- A random sample \(X _ { 1 } , X _ { 2 } , \ldots , X _ { n }\) is taken from a population where each of the \(X _ { i }\) have a continuous uniform distribution over the interval \([ 0 , \beta ]\).
The random variable \(Y = \max \left\{ X _ { 1 } , X _ { 2 } , \ldots , X _ { n } \right\}\).
The probability density function of \(Y\) is given by
$$f ( y ) = \left\{ \begin{array} { c c }
\frac { n } { \beta ^ { n } } y ^ { n - 1 } & 0 \leqslant y \leqslant \beta
0 & \text { otherwise }
\end{array} \right.$$
- Show that \(\mathrm { E } \left( Y ^ { m } \right) = \frac { n } { n + m } \beta ^ { m }\).

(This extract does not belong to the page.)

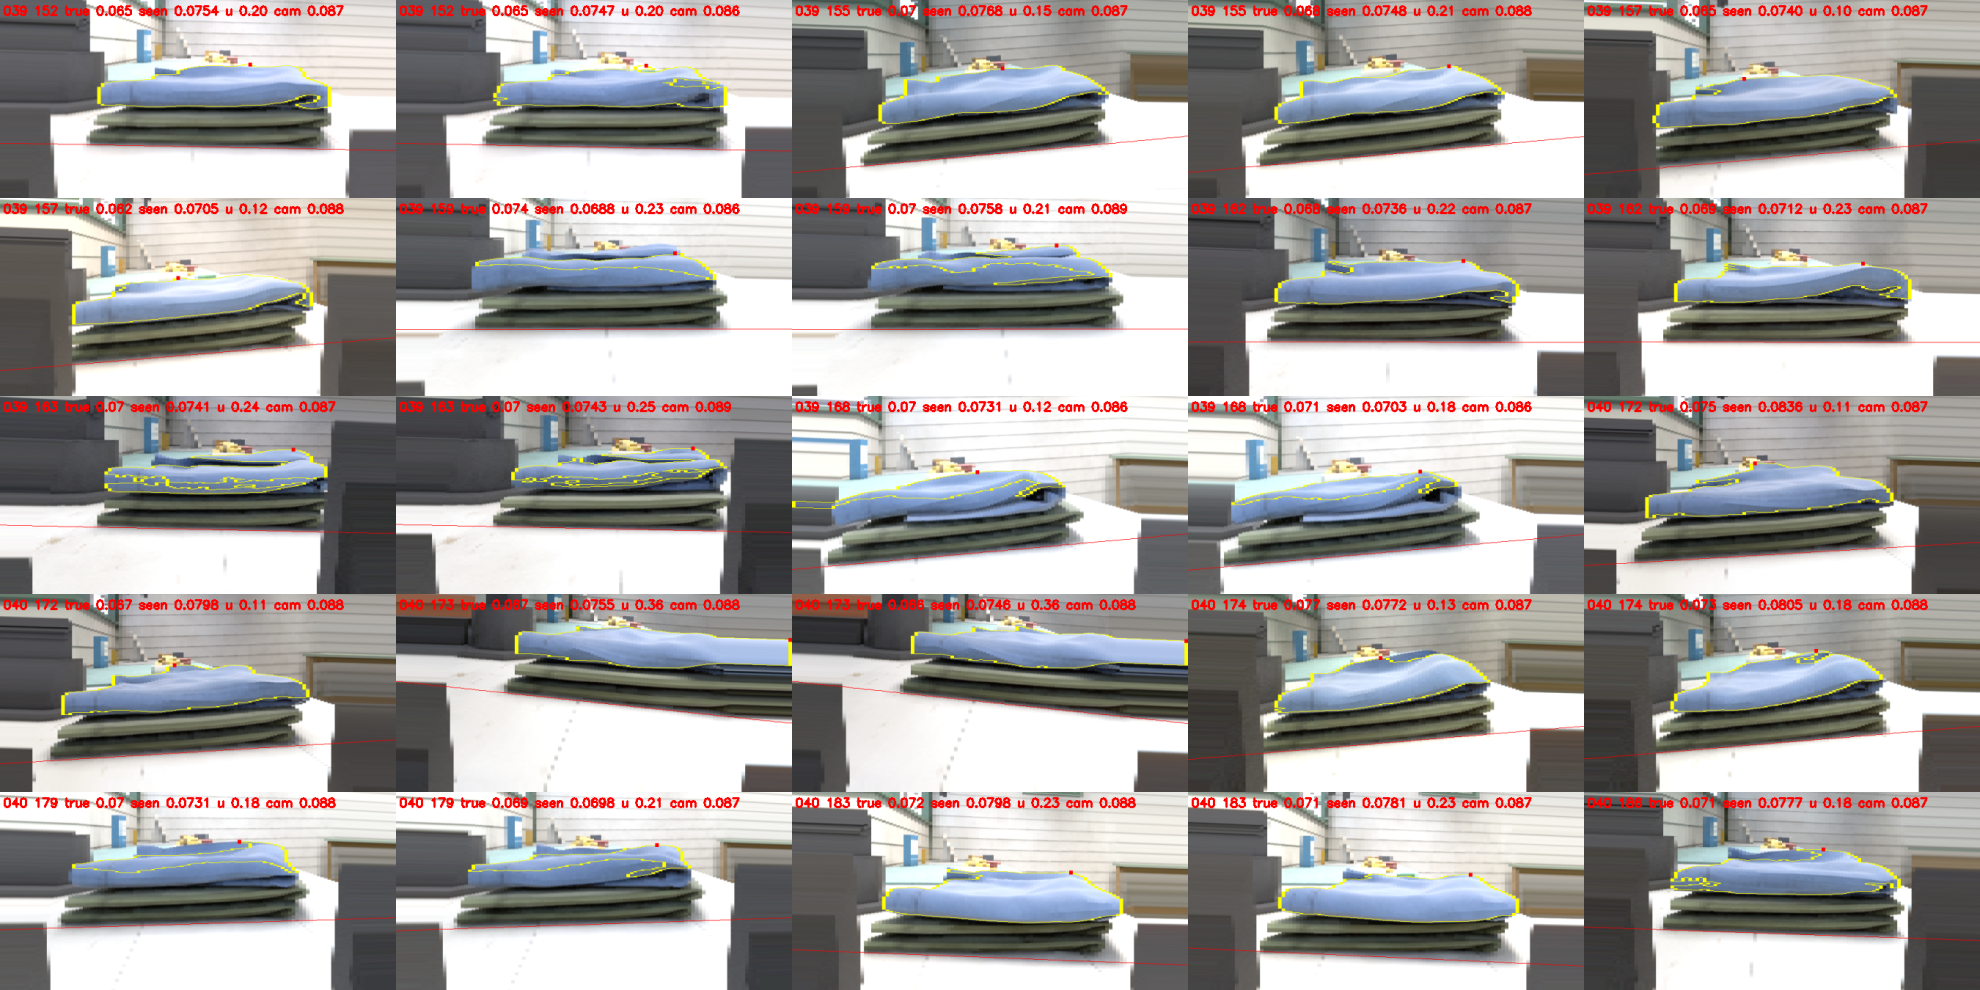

- Write down \(\mathrm { E } ( Y )\).
- Using your answers to parts (a) and (b), or otherwise, show that
$$\operatorname { Var } ( Y ) = \frac { n } { ( n + 1 ) ^ { 2 } ( n + 2 ) } \beta ^ { 2 }$$
- State, giving your reasons, whether or not \(Y\) is a consistent estimator of \(\beta\).
The random variables \(M = 2 \bar { X }\), where \(\bar { X } = \frac { 1 } { n } \left( X _ { 1 } + X _ { 2 } + \ldots + X _ { n } \right)\), and \(S = k Y\), where \(k\) is a constant, are both unbiased estimators of \(\beta\).
- Find the value of \(k\) in terms of \(n\).
- State, giving your reasons, which of \(M\) and \(S\) is the better estimator of \(\beta\) in this case.
Five observations of \(X\) are: \(\quad \begin{array} { l l l l l } 8.5 & 6.3 & 5.4 & 9.1 & 7.6 \end{array}\)
- Calculate the better estimate of \(\beta\).